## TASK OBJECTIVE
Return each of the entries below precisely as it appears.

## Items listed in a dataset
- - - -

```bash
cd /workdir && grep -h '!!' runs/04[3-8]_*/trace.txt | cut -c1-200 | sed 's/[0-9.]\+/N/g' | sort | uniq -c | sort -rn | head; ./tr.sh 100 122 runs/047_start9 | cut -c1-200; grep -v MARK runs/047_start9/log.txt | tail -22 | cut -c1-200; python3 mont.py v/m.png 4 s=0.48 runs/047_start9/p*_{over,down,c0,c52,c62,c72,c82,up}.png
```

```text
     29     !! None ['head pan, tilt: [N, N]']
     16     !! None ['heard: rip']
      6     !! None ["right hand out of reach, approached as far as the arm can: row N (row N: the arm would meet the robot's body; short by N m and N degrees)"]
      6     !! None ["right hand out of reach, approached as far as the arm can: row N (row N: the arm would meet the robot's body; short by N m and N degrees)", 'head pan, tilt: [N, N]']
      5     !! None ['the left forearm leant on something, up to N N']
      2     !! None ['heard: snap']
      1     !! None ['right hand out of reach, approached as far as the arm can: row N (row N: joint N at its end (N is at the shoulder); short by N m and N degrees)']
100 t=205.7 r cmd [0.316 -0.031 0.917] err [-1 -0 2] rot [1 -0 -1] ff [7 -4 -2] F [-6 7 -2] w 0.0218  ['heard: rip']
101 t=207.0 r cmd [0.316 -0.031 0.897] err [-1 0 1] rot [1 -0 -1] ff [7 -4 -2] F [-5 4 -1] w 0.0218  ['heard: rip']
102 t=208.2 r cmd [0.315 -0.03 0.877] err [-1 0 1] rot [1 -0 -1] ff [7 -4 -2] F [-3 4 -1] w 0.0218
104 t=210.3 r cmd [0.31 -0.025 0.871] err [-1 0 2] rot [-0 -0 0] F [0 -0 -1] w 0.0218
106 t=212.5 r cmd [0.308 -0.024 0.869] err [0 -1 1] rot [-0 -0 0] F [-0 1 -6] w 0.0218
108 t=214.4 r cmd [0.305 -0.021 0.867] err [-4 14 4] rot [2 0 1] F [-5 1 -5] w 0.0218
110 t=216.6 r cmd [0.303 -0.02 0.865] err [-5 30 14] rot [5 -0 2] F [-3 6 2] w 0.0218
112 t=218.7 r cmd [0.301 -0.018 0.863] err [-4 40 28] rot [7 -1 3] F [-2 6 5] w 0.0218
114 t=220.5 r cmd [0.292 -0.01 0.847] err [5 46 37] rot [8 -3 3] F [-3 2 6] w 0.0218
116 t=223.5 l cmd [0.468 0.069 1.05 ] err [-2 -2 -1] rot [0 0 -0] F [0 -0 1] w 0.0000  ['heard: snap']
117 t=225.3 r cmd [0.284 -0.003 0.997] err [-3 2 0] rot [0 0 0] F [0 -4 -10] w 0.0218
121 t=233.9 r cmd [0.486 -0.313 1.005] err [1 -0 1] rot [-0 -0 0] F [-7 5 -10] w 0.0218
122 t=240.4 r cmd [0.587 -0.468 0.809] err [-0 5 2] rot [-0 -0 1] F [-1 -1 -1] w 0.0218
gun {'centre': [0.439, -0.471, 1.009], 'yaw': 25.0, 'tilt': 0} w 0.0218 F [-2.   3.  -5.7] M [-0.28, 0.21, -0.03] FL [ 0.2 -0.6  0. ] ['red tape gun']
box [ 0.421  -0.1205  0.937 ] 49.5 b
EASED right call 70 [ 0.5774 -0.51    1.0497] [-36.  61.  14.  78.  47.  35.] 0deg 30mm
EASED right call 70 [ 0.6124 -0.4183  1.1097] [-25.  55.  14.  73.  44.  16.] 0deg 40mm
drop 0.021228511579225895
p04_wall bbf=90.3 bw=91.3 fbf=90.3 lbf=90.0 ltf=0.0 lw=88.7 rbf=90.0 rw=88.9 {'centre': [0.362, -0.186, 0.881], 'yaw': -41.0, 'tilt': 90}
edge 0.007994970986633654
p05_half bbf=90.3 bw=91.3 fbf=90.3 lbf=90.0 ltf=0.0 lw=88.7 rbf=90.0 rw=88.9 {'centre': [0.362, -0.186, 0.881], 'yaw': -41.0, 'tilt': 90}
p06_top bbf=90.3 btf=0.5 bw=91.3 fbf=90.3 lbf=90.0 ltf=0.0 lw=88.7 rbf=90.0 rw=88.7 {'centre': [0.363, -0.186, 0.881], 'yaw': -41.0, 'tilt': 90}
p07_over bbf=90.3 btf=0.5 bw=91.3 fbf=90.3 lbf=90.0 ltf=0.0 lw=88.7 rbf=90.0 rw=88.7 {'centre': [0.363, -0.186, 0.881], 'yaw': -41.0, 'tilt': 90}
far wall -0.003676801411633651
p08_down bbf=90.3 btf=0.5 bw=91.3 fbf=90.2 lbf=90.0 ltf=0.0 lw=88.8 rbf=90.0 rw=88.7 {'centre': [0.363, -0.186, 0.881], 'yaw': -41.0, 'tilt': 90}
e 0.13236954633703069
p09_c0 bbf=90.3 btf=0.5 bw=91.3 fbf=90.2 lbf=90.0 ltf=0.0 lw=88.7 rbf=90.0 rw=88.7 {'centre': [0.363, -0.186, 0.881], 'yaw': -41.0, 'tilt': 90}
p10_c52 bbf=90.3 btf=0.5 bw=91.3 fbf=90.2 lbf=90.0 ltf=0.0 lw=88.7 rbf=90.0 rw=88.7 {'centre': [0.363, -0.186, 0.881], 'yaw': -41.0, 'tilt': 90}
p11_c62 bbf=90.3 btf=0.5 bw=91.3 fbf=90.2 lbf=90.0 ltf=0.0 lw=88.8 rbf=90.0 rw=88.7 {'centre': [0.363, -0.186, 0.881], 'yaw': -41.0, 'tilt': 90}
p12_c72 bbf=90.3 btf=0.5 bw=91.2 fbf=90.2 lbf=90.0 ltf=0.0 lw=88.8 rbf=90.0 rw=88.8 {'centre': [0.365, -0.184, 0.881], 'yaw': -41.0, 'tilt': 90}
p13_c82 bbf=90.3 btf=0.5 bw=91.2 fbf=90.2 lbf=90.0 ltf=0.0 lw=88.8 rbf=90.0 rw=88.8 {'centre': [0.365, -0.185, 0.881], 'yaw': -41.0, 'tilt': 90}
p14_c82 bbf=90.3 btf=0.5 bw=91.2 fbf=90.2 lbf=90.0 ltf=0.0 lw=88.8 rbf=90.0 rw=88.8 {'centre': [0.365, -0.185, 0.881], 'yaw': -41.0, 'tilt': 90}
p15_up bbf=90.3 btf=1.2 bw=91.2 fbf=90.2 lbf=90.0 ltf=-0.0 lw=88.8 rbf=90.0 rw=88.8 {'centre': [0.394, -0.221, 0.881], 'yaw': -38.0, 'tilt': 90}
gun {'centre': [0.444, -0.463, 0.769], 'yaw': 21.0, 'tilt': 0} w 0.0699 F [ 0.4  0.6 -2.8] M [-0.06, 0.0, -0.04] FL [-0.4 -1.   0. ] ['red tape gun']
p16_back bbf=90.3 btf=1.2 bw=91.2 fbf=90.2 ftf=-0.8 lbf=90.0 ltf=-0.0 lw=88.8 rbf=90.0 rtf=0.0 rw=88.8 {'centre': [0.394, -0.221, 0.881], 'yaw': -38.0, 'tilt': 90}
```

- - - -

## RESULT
```bash
cd /workdir && grep -h '!!' runs/04[3-8]_*/trace.txt | cut -c1-200 | sed 's/[0-9.]\+/N/g' | sort | uniq -c | sort -rn | head; ./tr.sh 100 122 runs/047_start9 | cut -c1-200; grep -v MARK runs/047_start9/log.txt | tail -22 | cut -c1-200; python3 mont.py v/m.png 4 s=0.48 runs/047_start9/p*_{over,down,c0,c52,c62,c72,c82,up}.png
```

```text
     29     !! None ['head pan, tilt: [N, N]']
     16     !! None ['heard: rip']
      6     !! None ["right hand out of reach, approached as far as the arm can: row N (row N: the arm would meet the robot's body; short by N m and N degrees)"]
      6     !! None ["right hand out of reach, approached as far as the arm can: row N (row N: the arm would meet the robot's body; short by N m and N degrees)", 'head pan, tilt: [N, N]']
      5     !! None ['the left forearm leant on something, up to N N']
      2     !! None ['heard: snap']
      1     !! None ['right hand out of reach, approached as far as the arm can: row N (row N: joint N at its end (N is at the shoulder); short by N m and N degrees)']
100 t=205.7 r cmd [0.316 -0.031 0.917] err [-1 -0 2] rot [1 -0 -1] ff [7 -4 -2] F [-6 7 -2] w 0.0218  ['heard: rip']
101 t=207.0 r cmd [0.316 -0.031 0.897] err [-1 0 1] rot [1 -0 -1] ff [7 -4 -2] F [-5 4 -1] w 0.0218  ['heard: rip']
102 t=208.2 r cmd [0.315 -0.03 0.877] err [-1 0 1] rot [1 -0 -1] ff [7 -4 -2] F [-3 4 -1] w 0.0218
104 t=210.3 r cmd [0.31 -0.025 0.871] err [-1 0 2] rot [-0 -0 0] F [0 -0 -1] w 0.0218
106 t=212.5 r cmd [0.308 -0.024 0.869] err [0 -1 1] rot [-0 -0 0] F [-0 1 -6] w 0.0218
108 t=214.4 r cmd [0.305 -0.021 0.867] err [-4 14 4] rot [2 0 1] F [-5 1 -5] w 0.0218
110 t=216.6 r cmd [0.303 -0.02 0.865] err [-5 30 14] rot [5 -0 2] F [-3 6 2] w 0.0218
112 t=218.7 r cmd [0.301 -0.018 0.863] err [-4 40 28] rot [7 -1 3] F [-2 6 5] w 0.0218
114 t=220.5 r cmd [0.292 -0.01 0.847] err [5 46 37] rot [8 -3 3] F [-3 2 6] w 0.0218
116 t=223.5 l cmd [0.468 0.069 1.05 ] err [-2 -2 -1] rot [0 0 -0] F [0 -0 1] w 0.0000  ['heard: snap']
117 t=225.3 r cmd [0.284 -0.003 0.997] err [-3 2 0] rot [0 0 0] F [0 -4 -10] w 0.0218
121 t=233.9 r cmd [0.486 -0.313 1.005] err [1 -0 1] rot [-0 -0 0] F [-7 5 -10] w 0.0218
122 t=240.4 r cmd [0.587 -0.468 0.809] err [-0 5 2] rot [-0 -0 1] F [-1 -1 -1] w 0.0218
gun {'centre': [0.439, -0.471, 1.009], 'yaw': 25.0, 'tilt': 0} w 0.0218 F [-2.   3.  -5.7] M [-0.28, 0.21, -0.03] FL [ 0.2 -0.6  0. ] ['red tape gun']
box [ 0.421  -0.1205  0.937 ] 49.5 b
EASED right call 70 [ 0.5774 -0.51    1.0497] [-36.  61.  14.  78.  47.  35.] 0deg 30mm
EASED right call 70 [ 0.6124 -0.4183  1.1097] [-25.  55.  14.  73.  44.  16.] 0deg 40mm
drop 0.021228511579225895
p04_wall bbf=90.3 bw=91.3 fbf=90.3 lbf=90.0 ltf=0.0 lw=88.7 rbf=90.0 rw=88.9 {'centre': [0.362, -0.186, 0.881], 'yaw': -41.0, 'tilt': 90}
edge 0.007994970986633654
p05_half bbf=90.3 bw=91.3 fbf=90.3 lbf=90.0 ltf=0.0 lw=88.7 rbf=90.0 rw=88.9 {'centre': [0.362, -0.186, 0.881], 'yaw': -41.0, 'tilt': 90}
p06_top bbf=90.3 btf=0.5 bw=91.3 fbf=90.3 lbf=90.0 ltf=0.0 lw=88.7 rbf=90.0 rw=88.7 {'centre': [0.363, -0.186, 0.881], 'yaw': -41.0, 'tilt': 90}
p07_over bbf=90.3 btf=0.5 bw=91.3 fbf=90.3 lbf=90.0 ltf=0.0 lw=88.7 rbf=90.0 rw=88.7 {'centre': [0.363, -0.186, 0.881], 'yaw': -41.0, 'tilt': 90}
far wall -0.003676801411633651
p08_down bbf=90.3 btf=0.5 bw=91.3 fbf=90.2 lbf=90.0 ltf=0.0 lw=88.8 rbf=90.0 rw=88.7 {'centre': [0.363, -0.186, 0.881], 'yaw': -41.0, 'tilt': 90}
e 0.13236954633703069
p09_c0 bbf=90.3 btf=0.5 bw=91.3 fbf=90.2 lbf=90.0 ltf=0.0 lw=88.7 rbf=90.0 rw=88.7 {'centre': [0.363, -0.186, 0.881], 'yaw': -41.0, 'tilt': 90}
p10_c52 bbf=90.3 btf=0.5 bw=91.3 fbf=90.2 lbf=90.0 ltf=0.0 lw=88.7 rbf=90.0 rw=88.7 {'centre': [0.363, -0.186, 0.881], 'yaw': -41.0, 'tilt': 90}
p11_c62 bbf=90.3 btf=0.5 bw=91.3 fbf=90.2 lbf=90.0 ltf=0.0 lw=88.8 rbf=90.0 rw=88.7 {'centre': [0.363, -0.186, 0.881], 'yaw': -41.0, 'tilt': 90}
p12_c72 bbf=90.3 btf=0.5 bw=91.2 fbf=90.2 lbf=90.0 ltf=0.0 lw=88.8 rbf=90.0 rw=88.8 {'centre': [0.365, -0.184, 0.881], 'yaw': -41.0, 'tilt': 90}
p13_c82 bbf=90.3 btf=0.5 bw=91.2 fbf=90.2 lbf=90.0 ltf=0.0 lw=88.8 rbf=90.0 rw=88.8 {'centre': [0.365, -0.185, 0.881], 'yaw': -41.0, 'tilt': 90}
p14_c82 bbf=90.3 btf=0.5 bw=91.2 fbf=90.2 lbf=90.0 ltf=0.0 lw=88.8 rbf=90.0 rw=88.8 {'centre': [0.365, -0.185, 0.881], 'yaw': -41.0, 'tilt': 90}
p15_up bbf=90.3 btf=1.2 bw=91.2 fbf=90.2 lbf=90.0 ltf=-0.0 lw=88.8 rbf=90.0 rw=88.8 {'centre': [0.394, -0.221, 0.881], 'yaw': -38.0, 'tilt': 90}
gun {'centre': [0.444, -0.463, 0.769], 'yaw': 21.0, 'tilt': 0} w 0.0699 F [ 0.4  0.6 -2.8] M [-0.06, 0.0, -0.04] FL [-0.4 -1.   0. ] ['red tape gun']
p16_back bbf=90.3 btf=1.2 bw=91.2 fbf=90.2 ftf=-0.8 lbf=90.0 ltf=-0.0 lw=88.8 rbf=90.0 rtf=0.0 rw=88.8 {'centre': [0.394, -0.221, 0.881], 'yaw': -38.0, 'tilt': 90}
```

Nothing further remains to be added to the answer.